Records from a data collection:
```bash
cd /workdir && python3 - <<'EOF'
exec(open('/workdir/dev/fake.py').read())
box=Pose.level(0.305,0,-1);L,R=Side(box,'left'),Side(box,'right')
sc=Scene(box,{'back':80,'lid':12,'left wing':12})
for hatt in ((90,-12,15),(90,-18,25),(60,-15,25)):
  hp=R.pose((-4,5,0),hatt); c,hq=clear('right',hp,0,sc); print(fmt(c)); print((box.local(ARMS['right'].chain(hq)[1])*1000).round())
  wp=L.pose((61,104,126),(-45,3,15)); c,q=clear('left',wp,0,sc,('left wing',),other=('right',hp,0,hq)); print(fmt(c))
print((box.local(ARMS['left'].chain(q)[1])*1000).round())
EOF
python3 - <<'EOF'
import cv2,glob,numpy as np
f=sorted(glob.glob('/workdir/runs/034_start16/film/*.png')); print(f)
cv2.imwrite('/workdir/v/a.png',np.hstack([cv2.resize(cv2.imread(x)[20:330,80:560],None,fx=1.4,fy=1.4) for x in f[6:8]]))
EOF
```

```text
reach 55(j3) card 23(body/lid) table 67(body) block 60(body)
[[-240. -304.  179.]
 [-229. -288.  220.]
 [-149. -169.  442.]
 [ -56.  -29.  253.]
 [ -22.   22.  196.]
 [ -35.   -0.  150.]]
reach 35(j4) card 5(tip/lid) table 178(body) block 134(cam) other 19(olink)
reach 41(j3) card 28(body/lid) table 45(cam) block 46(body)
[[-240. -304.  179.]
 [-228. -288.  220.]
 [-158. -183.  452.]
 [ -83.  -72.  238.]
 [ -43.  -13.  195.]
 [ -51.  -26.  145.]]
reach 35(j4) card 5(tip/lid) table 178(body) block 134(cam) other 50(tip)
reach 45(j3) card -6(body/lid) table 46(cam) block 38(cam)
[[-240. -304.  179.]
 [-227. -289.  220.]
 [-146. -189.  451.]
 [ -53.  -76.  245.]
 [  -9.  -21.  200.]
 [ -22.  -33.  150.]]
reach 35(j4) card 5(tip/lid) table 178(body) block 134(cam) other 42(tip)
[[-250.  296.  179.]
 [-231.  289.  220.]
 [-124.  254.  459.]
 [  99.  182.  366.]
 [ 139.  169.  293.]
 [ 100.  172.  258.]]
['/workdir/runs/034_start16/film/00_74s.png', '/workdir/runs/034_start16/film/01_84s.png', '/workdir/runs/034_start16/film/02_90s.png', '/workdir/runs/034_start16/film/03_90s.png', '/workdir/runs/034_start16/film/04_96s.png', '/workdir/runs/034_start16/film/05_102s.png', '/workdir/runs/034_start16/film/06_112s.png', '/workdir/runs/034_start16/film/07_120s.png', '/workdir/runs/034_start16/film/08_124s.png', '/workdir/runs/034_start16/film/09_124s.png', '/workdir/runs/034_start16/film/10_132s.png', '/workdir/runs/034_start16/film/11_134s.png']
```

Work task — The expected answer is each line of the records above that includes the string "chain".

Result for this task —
  hp=R.pose((-4,5,0),hatt); c,hq=clear('right',hp,0,sc); print(fmt(c)); print((box.local(ARMS['right'].chain(hq)[1])*1000).round())
print((box.local(ARMS['left'].chain(q)[1])*1000).round())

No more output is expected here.